The important thing here is you finding your voice, your balance. It seems to me that you've tried to avoid conflict and keep the family balanced (whether you needed to or not) for so long that you, too, are a little lost.
I think that this is very accurate and insightful. I have spend a great deal of time trying to give W and kids the "perfect" life - no conflict, everything they could want, no having to work too hard for anything, etc....
What I wonder about now is that even I could do that for the kids - how long could I do it for? and is that setting them up for a big fall when they get out in the real world?
Wonder also if this in some way contributed to W feeling like she was on a pedestal? She had stated that she felt so much pressure almost as if she could never have a bad moment or day w/o it having such an impact on everyone else.....

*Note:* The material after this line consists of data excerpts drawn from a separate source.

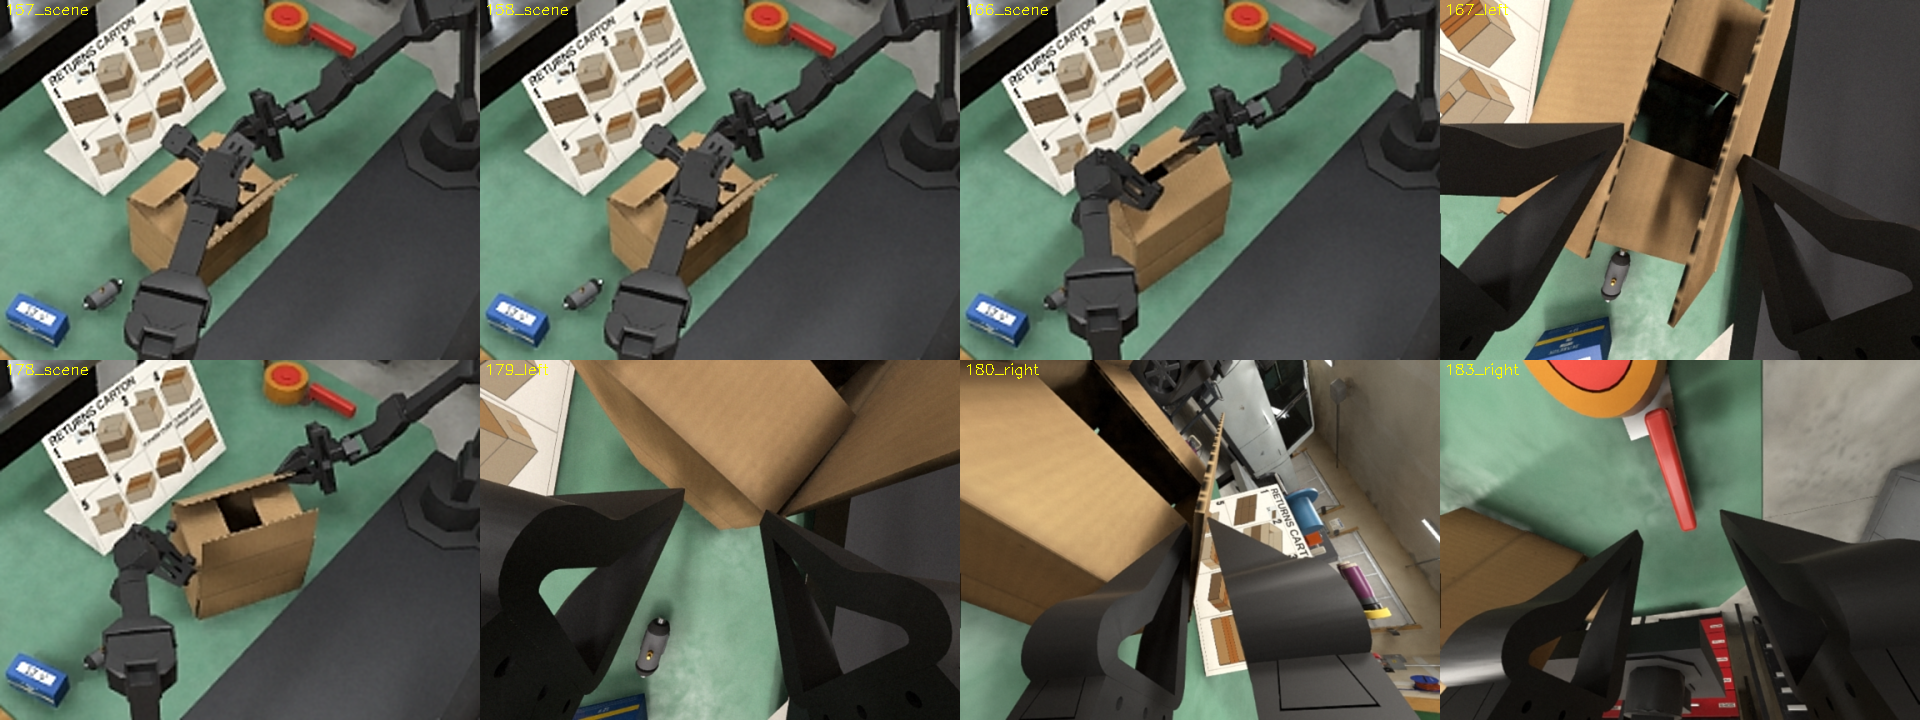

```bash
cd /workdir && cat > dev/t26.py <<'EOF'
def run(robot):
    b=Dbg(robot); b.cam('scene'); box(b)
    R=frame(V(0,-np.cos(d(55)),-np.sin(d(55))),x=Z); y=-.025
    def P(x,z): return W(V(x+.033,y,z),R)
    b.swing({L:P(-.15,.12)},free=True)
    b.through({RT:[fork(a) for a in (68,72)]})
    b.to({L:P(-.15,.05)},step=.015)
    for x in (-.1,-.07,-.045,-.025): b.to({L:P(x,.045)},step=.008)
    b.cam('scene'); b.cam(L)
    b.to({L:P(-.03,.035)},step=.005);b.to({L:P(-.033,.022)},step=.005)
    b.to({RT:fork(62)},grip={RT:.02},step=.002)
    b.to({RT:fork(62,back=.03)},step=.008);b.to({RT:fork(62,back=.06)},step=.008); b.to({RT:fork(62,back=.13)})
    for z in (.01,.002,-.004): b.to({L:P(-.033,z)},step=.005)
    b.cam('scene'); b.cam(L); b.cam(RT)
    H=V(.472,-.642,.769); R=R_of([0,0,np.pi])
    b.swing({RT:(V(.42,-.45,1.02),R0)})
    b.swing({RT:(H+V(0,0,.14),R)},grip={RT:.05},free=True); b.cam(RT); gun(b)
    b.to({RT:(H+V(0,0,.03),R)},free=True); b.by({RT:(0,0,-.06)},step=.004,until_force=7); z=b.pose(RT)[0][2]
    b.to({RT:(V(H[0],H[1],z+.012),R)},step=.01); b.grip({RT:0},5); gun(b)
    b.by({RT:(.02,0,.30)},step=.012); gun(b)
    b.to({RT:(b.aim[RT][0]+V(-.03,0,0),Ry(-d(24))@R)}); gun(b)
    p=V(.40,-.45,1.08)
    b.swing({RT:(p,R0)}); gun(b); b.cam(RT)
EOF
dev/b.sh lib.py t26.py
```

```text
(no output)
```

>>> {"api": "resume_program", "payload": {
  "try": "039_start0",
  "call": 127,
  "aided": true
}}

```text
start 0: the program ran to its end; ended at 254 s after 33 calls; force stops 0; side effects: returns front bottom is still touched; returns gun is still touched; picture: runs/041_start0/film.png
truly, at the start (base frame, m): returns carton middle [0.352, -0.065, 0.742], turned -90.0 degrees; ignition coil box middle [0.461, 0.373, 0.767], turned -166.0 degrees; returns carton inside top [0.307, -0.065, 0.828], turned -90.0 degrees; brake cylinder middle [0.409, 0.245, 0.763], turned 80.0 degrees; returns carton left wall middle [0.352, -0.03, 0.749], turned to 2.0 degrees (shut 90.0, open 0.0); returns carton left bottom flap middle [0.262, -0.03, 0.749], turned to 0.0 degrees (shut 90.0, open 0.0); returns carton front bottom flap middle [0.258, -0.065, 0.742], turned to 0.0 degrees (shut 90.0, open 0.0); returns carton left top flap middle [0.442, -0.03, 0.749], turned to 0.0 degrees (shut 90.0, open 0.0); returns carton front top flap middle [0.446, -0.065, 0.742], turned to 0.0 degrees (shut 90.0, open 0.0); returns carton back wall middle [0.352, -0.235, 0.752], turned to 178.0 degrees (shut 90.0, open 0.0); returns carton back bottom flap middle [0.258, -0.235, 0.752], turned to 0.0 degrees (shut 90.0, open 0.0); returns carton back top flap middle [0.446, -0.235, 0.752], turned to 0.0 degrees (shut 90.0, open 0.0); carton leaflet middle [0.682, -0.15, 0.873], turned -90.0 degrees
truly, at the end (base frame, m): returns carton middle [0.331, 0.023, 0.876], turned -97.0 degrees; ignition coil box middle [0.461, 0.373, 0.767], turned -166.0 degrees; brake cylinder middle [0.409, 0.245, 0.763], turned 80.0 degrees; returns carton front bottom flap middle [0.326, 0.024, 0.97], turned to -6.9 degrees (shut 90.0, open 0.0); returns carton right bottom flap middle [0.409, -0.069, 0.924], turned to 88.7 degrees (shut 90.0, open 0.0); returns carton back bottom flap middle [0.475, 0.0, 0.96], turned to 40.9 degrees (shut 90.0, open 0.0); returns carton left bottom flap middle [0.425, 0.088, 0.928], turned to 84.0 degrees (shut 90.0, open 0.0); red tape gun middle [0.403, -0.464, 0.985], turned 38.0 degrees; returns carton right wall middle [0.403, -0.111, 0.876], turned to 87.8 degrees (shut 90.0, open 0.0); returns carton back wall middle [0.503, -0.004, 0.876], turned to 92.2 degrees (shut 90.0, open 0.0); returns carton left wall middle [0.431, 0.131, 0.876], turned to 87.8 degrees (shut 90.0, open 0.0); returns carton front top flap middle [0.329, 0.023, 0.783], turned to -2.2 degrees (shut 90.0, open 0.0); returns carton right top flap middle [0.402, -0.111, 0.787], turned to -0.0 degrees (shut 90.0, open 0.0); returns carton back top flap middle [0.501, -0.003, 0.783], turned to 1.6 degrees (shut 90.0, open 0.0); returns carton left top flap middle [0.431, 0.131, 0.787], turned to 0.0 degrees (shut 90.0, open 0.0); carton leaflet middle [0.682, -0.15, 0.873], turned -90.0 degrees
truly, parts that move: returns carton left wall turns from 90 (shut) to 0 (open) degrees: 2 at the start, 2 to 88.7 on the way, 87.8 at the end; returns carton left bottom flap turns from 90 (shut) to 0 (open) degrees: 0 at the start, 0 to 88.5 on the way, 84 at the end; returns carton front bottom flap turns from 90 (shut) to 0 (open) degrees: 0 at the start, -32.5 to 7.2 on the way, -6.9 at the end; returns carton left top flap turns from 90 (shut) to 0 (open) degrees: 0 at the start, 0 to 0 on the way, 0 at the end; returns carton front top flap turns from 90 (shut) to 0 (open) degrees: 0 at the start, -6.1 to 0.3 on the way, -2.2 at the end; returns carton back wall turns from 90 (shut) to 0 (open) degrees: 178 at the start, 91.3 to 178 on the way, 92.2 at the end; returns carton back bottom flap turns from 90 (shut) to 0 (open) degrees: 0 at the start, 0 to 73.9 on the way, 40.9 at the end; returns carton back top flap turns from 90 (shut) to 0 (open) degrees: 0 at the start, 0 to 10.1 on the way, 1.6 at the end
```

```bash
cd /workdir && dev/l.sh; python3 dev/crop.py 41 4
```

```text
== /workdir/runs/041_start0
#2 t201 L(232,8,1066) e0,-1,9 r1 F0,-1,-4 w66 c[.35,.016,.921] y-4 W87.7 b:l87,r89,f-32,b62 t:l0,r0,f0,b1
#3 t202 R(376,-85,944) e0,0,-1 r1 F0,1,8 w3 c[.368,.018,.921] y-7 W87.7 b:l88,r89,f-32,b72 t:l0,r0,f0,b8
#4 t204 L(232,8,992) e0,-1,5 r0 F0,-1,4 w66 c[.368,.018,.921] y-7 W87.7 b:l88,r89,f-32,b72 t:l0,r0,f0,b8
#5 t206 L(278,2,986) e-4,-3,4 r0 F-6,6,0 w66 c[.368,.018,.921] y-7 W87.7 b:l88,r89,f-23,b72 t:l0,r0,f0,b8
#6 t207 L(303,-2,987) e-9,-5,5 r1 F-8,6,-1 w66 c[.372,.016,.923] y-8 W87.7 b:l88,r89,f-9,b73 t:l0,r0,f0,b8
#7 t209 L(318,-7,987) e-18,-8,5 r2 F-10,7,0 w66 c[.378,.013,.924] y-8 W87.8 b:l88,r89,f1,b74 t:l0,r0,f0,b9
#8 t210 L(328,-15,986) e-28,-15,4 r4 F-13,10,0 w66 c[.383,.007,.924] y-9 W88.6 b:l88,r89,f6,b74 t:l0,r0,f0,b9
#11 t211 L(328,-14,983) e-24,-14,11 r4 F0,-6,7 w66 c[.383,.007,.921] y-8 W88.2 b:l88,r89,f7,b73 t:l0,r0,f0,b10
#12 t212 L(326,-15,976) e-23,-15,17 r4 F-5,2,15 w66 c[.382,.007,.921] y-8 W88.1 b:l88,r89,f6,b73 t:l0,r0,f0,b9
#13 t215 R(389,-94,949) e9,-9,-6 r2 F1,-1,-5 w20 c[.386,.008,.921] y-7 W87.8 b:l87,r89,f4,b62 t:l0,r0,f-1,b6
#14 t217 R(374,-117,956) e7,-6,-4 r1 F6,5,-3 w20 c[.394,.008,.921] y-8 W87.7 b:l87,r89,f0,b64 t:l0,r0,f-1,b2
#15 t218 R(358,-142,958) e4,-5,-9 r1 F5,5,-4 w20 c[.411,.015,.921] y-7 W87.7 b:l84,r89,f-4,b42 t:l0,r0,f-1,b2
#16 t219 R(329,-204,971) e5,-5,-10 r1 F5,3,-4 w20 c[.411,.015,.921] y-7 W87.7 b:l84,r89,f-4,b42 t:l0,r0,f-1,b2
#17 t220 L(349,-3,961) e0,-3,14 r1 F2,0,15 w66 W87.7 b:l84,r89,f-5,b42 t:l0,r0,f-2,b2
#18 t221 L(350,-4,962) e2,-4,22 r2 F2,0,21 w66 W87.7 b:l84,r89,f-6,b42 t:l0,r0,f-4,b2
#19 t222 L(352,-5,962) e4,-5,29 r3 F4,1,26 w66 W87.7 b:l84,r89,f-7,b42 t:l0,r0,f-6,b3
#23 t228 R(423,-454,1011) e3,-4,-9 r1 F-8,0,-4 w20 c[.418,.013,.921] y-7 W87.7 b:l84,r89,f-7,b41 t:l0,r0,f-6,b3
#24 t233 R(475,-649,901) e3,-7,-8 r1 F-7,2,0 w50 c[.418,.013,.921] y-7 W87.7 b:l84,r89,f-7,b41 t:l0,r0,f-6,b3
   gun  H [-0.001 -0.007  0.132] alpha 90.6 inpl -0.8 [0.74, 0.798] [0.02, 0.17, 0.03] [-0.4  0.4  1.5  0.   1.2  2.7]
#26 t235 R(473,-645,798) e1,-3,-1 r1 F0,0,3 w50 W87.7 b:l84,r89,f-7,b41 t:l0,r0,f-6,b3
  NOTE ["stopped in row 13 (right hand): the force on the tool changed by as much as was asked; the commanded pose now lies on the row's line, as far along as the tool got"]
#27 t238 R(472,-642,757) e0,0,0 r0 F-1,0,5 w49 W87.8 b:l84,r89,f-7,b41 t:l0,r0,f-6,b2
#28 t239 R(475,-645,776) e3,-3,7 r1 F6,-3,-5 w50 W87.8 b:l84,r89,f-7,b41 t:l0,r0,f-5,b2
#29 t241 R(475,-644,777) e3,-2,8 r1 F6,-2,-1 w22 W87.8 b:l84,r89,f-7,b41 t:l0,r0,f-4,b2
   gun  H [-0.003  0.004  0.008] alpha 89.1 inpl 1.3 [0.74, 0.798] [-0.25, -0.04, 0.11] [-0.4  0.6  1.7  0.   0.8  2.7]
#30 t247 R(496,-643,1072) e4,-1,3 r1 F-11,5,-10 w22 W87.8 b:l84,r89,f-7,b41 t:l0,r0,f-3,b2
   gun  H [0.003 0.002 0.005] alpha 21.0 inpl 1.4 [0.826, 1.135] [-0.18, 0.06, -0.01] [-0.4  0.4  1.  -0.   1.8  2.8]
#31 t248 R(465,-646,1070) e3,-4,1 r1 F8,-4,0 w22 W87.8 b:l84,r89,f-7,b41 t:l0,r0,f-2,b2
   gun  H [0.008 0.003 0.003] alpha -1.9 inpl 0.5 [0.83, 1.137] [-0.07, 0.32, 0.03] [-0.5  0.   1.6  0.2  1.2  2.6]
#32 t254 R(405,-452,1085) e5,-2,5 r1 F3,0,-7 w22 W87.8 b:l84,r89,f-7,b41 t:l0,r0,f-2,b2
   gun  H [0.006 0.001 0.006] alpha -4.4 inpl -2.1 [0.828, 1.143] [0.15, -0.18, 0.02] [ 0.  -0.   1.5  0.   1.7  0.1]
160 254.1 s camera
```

Originally Posted By: labug
Quote:
When the time is right maybe starting with something like "... I know that you may not want to have a long discussion about it but I have realized that there is something that I could have done differently Sun morning and if the opportunity is there again I will handle it differently."
I took out the first part of your sentence because it's mindreading/putting words in her mouth. Saying that will almost surely put her on the defensive. Keep the focus on you, "I realize that I could have gotten the boys moving on Sunday morning. I will do that the next Sunday."
Her reaction doesn't matter so much as is this doing something you think is the right thing to do? Is this being the man you want to be?
Yes, it is. Although it certainly seems like it would easier if it was reciprocal - but that's why Db'ing and healthy relationships are not for the faint of heart...... In the end I am a better person for having gone through this and made the necessary improvements.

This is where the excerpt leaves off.